Already, Beijing, Tianjin, Shandong, Jiangsu, and other parts of northeastern China are water-stressed, according to the 2012 stress index compiled by global risk analyst Maplecroft.
That desperate situation is the reason why China is prepared to commit up to $60 billion to its South-North Water Diversion project that involves the country’s two most important rivers, the Yangtze and the Yellow, plus numerous tributaries, canals, and other rivers such as the Huai and Hai. This massive civil engineering project, split into eastern, central, and western routes, is designed to move water from the southern half of China to the north.
Whatever the long-term environmental and social impacts of this project turn out to be, it is urbanization, migration, prosperity, general population growth, inadequate water infrastructure, and the competing demands of households, industry, energy, mining, and agriculture that are the here-and-now pressure points. Factor in natural disasters such as drought, floods, earthquakes, landslides, and other extreme climatic events, and China’s food security picture starts to look bleak indeed.
A Growing Taste for Meat and Dairy
Even so, in key staples such as wheat and rice, China is still self-sufficient. It is also the world’s biggest producer of vegetables, pork, and chicken and a major exporter of a host of other foods. But the change in middle class consumption habits has been so swift that farmers must produce more soybeans and corn for animal feed—or import what they can’t grow.
China can produce 15 million tons of soybeans a year, but demand is so high that it must import four times that amount from the U.S. and Brazil. By 2015, it could be importing 80 million tons a year, while corn imports could reach 20 million tons.
Pressure on China’s agricultural sector is so severe that unless it rethinks its water usage patterns, food supply chains, and waste disposal systems, and undertakes a massive greening of its industrial landscape, it risks social dislocation that could undo much of its economic progress.

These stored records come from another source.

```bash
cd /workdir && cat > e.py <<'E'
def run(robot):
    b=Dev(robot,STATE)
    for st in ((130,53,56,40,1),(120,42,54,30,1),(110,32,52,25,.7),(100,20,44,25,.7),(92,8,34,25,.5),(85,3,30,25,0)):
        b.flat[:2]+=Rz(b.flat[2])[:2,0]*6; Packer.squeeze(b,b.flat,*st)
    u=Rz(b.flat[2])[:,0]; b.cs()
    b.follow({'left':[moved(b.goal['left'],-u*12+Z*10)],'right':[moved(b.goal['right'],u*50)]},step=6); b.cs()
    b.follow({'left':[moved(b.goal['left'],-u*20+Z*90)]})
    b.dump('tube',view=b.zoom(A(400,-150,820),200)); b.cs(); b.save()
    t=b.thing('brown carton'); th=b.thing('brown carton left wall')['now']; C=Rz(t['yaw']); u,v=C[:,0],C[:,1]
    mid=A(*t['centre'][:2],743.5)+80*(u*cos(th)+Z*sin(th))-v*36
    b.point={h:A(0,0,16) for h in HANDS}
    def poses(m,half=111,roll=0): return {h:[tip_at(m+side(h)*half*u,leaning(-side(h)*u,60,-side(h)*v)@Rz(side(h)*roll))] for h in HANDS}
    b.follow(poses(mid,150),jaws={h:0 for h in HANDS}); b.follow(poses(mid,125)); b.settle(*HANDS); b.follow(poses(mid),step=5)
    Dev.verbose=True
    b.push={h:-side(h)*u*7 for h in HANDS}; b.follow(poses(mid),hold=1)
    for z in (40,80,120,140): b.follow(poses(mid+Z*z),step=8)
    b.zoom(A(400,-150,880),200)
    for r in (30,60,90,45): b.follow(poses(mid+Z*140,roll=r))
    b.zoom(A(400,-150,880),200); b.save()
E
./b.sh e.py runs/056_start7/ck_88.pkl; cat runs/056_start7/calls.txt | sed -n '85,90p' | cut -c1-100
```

Food price inflation in the big cities could trigger unrest. Severe income disparity is already regarded as the biggest likely global risk over the next decade, by China experts contributing to the World Economic Forum’s Global Risks 2013. They identify the other top four risks as water supply crises, greenhouse gas emissions, entrenched corruption, and mismanagement of population aging.
Lessons From Japan
With the right policies, China has the chance to fix both its food security and its environment. For example, more city dwellers should be encouraged to adopt urban farming, where rooftops become vegetable gardens.
China’s often-tense relationship with Japan makes it a reluctant imitator of its more advanced neighbor, but in the 1990s, after decades of massive post-war industrialization, Japan showed how a heavily polluted landscape could be re-greened. Big cities such as Tokyo, Osaka, and Yokohama led the way in cleaning up their air and waterways. It is a model China could well follow.
Along with the conservation mantra of “reduce, reuse, recycle,” China’s ability to withstand its coming food and water shocks ultimately will depend on another “R”—reform—and three “I”s—innovation, investment, and infrastructure.
Xi Jinping must lead the reform effort to address corruption and criminal behavior in the food supply chain while stepping up the level of innovation in making food safer and its production more water-efficient. His team must facilitate long-range investment in domestic and overseas food assets, and must spend even more money on infrastructure to upgrade food and water distribution and waste disposal systems.